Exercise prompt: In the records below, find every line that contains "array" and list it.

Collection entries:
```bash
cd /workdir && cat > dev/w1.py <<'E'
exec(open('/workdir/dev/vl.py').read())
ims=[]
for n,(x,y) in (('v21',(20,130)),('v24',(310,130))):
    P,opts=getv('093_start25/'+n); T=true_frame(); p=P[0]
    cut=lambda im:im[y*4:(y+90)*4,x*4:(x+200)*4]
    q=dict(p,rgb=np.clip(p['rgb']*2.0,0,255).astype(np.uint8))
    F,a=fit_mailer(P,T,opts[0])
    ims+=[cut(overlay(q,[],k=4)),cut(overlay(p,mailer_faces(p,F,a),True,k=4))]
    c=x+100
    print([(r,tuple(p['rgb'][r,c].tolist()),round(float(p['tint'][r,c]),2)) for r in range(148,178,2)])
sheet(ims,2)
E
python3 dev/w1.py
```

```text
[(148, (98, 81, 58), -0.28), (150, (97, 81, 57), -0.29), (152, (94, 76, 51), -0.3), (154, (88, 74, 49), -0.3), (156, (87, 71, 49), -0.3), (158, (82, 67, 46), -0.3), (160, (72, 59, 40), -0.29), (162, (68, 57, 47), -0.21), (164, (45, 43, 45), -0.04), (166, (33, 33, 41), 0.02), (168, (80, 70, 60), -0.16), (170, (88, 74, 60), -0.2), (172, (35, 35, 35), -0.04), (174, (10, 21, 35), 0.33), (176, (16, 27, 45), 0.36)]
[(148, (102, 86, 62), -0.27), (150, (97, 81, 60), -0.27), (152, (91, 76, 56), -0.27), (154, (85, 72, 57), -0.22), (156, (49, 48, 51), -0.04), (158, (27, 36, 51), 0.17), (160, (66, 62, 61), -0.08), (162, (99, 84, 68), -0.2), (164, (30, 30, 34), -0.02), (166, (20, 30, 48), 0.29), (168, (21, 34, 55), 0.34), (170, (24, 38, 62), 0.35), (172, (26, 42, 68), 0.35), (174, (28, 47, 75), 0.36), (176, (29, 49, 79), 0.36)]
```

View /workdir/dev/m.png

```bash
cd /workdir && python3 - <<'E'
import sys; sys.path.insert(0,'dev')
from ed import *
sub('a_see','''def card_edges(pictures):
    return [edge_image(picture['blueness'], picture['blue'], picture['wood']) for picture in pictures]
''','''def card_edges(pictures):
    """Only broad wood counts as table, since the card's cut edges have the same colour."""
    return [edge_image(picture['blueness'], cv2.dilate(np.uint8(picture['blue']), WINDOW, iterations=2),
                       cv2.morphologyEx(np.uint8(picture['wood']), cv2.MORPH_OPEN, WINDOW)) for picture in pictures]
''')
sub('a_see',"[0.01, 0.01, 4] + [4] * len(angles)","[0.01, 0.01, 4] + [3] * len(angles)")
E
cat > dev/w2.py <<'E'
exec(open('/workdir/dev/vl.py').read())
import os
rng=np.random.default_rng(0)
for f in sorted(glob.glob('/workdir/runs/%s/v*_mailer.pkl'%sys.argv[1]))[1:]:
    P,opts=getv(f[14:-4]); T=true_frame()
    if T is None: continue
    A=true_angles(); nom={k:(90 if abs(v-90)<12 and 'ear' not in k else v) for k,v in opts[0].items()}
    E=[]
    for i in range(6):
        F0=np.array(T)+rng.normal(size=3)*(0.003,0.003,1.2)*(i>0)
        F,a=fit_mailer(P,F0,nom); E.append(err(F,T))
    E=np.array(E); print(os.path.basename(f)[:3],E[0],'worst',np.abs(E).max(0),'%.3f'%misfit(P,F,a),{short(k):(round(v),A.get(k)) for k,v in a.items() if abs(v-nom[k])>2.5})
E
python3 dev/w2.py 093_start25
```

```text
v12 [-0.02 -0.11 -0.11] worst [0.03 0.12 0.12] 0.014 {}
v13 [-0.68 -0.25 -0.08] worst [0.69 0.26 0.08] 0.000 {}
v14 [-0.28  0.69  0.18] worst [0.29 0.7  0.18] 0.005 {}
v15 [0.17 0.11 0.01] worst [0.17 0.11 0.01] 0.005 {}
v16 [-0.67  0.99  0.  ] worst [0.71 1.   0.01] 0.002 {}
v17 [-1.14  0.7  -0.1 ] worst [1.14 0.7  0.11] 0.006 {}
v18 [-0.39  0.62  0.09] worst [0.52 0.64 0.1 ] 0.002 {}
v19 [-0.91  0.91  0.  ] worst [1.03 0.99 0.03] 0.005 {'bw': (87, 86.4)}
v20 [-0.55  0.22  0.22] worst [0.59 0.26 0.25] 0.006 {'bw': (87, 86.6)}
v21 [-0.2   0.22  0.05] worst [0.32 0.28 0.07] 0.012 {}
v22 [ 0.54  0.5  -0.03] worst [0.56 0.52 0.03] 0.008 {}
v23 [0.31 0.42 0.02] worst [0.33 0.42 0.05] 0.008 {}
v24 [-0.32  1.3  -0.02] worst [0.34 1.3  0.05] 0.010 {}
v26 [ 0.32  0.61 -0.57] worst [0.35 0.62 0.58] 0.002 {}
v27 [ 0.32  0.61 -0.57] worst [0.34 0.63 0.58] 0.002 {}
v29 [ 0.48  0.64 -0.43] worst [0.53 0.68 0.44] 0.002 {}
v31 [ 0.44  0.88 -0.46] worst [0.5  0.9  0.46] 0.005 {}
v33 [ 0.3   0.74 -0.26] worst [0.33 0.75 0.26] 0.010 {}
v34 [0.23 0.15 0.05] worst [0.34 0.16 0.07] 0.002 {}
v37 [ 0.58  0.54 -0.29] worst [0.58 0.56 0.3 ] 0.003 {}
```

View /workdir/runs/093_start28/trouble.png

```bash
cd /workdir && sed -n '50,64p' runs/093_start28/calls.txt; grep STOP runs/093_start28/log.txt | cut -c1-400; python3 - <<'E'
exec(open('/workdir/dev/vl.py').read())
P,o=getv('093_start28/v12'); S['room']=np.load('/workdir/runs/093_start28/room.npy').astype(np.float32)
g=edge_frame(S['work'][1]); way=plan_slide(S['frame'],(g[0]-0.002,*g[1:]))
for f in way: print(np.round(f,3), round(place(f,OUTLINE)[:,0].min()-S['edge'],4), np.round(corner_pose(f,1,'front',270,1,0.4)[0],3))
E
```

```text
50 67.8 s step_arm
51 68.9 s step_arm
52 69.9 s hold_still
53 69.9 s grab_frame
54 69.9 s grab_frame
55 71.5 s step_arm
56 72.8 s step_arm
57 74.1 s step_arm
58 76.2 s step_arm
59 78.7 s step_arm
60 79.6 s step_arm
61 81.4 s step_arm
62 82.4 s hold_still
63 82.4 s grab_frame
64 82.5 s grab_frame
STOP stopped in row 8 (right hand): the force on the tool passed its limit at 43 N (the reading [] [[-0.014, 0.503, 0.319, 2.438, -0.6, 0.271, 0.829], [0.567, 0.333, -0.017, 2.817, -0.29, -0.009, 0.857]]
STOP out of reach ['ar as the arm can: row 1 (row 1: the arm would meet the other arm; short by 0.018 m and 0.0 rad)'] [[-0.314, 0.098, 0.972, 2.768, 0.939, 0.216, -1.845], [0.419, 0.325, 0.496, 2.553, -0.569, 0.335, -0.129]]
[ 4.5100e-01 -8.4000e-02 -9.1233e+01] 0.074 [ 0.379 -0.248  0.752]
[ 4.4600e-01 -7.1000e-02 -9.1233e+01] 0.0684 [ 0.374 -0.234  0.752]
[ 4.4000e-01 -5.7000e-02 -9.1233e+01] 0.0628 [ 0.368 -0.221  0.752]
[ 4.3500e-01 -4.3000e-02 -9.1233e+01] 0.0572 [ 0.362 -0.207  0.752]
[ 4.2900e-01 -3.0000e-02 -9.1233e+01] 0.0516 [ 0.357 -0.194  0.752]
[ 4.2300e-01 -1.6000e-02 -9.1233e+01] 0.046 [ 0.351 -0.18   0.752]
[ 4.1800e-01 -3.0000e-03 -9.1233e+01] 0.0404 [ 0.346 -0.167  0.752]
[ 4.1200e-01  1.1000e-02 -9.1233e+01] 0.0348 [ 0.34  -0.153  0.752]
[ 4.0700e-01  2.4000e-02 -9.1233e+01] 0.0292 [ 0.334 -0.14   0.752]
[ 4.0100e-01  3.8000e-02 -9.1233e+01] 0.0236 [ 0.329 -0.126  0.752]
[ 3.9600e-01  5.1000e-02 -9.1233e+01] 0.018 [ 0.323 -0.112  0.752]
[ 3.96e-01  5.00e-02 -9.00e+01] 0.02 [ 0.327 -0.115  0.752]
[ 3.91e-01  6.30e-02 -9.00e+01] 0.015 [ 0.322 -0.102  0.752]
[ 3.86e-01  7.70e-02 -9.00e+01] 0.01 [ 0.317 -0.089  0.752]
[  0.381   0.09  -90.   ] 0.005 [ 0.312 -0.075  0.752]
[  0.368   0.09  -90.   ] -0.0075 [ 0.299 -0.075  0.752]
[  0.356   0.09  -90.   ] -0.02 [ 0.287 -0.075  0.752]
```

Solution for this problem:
        F0=np.array(T)+rng.normal(size=3)*(0.003,0.003,1.2)*(i>0)
    E=np.array(E); print(os.path.basename(f)[:3],E[0],'worst',np.abs(E).max(0),'%.3f'%misfit(P,F,a),{short(k):(round(v),A.get(k)) for k,v in a.items() if abs(v-nom[k])>2.5})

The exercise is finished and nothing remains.